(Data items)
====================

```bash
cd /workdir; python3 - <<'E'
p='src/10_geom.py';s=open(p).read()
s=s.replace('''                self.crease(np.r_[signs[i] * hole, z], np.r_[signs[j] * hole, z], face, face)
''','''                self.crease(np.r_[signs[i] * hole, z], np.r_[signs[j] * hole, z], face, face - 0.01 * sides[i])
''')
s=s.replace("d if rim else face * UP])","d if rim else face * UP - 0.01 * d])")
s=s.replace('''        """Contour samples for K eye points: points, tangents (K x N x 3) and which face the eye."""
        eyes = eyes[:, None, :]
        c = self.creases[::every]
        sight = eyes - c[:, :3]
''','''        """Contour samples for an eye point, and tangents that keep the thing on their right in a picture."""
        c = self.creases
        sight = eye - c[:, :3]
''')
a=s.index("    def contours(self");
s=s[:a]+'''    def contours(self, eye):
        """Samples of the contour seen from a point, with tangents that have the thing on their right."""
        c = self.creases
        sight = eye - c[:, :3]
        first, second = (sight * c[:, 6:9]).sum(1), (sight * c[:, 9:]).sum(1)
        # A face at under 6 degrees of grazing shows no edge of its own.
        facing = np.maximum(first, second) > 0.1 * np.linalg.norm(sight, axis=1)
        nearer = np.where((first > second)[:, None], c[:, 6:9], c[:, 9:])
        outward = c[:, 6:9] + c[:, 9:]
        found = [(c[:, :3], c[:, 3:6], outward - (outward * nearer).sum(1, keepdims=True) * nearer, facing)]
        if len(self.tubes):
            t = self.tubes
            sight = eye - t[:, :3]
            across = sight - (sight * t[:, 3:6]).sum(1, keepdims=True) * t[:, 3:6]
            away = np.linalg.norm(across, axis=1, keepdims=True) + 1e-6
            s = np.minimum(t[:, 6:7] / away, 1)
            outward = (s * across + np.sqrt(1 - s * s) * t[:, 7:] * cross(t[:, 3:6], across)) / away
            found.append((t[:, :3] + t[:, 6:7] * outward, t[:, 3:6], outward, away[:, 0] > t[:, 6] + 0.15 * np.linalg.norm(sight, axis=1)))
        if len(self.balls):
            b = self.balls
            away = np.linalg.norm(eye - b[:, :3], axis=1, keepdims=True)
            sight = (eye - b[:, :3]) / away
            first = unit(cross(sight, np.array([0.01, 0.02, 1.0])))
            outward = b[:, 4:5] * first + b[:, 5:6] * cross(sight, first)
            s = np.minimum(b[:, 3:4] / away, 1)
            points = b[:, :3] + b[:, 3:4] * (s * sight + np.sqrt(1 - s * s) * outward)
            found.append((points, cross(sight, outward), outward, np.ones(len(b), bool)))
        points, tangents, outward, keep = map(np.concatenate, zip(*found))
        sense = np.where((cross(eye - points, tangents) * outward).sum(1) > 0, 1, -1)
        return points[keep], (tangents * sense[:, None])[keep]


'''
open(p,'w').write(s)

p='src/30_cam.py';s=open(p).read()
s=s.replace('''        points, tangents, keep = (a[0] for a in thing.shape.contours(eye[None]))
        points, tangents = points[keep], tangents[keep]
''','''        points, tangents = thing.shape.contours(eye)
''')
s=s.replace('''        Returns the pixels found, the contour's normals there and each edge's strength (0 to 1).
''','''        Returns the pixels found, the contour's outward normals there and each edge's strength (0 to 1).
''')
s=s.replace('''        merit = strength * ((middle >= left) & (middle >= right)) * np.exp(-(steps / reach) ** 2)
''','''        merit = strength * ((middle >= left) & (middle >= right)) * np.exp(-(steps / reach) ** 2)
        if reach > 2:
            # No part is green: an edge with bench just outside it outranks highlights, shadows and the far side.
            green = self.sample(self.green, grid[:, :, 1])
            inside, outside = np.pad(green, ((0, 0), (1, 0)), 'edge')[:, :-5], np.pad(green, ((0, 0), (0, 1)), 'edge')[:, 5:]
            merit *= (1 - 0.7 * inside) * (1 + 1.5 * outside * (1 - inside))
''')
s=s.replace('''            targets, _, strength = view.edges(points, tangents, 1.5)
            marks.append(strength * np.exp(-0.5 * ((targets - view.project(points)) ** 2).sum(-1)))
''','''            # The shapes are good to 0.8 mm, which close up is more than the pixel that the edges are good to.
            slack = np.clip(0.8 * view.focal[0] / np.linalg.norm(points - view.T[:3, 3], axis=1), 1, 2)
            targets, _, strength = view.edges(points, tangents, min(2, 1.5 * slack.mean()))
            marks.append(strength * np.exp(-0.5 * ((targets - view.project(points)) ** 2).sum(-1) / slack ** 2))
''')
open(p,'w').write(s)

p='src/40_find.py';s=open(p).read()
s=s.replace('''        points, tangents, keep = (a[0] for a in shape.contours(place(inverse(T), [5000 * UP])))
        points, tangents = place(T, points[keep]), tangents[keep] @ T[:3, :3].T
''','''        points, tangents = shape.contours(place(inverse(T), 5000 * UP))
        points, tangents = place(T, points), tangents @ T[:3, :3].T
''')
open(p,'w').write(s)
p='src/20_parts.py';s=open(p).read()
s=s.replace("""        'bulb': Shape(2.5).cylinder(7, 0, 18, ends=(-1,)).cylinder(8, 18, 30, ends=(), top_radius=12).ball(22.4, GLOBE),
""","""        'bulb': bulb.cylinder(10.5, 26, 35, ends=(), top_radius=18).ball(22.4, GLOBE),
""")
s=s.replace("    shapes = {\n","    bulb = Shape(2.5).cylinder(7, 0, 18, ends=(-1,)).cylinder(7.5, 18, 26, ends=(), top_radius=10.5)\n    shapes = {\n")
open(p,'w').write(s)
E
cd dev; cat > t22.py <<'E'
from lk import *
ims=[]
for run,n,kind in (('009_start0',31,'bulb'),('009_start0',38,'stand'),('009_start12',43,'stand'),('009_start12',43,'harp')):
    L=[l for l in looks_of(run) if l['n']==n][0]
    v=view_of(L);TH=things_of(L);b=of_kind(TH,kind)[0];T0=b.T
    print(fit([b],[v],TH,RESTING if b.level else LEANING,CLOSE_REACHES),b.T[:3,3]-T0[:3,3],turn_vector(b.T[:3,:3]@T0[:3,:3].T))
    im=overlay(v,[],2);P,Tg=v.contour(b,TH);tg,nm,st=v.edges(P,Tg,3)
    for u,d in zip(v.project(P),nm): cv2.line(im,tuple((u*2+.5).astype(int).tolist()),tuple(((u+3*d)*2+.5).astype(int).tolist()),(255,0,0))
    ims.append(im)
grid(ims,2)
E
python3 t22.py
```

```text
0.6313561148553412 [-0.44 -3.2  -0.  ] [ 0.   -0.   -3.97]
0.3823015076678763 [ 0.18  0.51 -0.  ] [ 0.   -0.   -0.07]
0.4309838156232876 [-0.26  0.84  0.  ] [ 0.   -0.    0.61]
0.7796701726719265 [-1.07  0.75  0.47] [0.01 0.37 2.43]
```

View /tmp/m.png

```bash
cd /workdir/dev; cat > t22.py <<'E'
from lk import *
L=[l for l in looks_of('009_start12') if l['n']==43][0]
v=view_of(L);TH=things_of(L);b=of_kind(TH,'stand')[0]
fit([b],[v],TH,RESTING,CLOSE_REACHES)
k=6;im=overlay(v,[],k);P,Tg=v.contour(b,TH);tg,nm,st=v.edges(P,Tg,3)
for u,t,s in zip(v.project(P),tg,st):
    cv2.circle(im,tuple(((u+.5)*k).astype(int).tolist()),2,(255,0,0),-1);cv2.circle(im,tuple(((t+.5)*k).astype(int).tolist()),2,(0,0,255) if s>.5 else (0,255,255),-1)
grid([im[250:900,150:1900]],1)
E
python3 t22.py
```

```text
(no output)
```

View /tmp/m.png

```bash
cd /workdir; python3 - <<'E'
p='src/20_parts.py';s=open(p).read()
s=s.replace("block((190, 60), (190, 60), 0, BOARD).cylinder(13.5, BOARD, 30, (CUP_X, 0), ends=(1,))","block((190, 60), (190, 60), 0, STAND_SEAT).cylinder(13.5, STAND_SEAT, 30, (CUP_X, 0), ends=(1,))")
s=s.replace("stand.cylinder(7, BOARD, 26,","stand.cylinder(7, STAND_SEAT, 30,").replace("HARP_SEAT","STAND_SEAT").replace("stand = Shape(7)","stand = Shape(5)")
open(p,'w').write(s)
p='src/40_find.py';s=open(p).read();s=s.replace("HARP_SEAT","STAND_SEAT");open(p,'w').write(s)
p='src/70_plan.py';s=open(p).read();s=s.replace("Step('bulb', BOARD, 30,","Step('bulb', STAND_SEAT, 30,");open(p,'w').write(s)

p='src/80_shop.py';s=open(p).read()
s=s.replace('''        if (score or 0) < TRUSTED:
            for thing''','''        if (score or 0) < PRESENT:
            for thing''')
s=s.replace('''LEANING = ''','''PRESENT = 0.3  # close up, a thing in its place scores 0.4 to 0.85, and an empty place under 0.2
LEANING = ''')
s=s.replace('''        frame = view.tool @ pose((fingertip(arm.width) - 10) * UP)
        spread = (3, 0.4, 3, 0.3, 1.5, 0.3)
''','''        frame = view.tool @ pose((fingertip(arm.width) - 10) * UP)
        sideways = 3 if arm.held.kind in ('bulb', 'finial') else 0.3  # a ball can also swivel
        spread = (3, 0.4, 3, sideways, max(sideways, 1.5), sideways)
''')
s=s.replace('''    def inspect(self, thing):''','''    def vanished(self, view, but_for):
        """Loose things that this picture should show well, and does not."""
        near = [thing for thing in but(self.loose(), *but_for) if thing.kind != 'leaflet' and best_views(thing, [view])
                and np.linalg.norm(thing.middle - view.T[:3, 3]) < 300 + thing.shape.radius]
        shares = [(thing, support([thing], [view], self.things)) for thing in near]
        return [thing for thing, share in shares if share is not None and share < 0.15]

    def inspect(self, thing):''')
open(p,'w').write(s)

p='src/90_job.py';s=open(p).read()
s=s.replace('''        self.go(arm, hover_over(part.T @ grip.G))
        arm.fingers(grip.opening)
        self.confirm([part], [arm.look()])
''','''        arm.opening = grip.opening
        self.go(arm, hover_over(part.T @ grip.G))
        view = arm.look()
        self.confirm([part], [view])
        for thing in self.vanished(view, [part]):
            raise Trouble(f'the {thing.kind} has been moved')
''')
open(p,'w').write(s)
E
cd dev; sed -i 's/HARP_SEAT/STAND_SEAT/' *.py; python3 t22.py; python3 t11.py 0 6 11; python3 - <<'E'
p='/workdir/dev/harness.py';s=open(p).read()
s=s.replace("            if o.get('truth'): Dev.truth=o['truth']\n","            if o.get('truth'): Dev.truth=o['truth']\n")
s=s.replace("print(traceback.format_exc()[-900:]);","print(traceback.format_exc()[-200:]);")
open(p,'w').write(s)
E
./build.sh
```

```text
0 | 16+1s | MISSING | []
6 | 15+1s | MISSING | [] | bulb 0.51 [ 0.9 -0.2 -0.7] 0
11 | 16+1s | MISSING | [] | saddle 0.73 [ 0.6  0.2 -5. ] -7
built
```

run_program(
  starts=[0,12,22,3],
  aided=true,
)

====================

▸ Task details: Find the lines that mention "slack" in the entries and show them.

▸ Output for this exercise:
            slack = np.clip(0.8 * view.focal[0] / np.linalg.norm(points - view.T[:3, 3], axis=1), 1, 2)
            targets, _, strength = view.edges(points, tangents, min(2, 1.5 * slack.mean()))
            marks.append(strength * np.exp(-0.5 * ((targets - view.project(points)) ** 2).sum(-1) / slack ** 2))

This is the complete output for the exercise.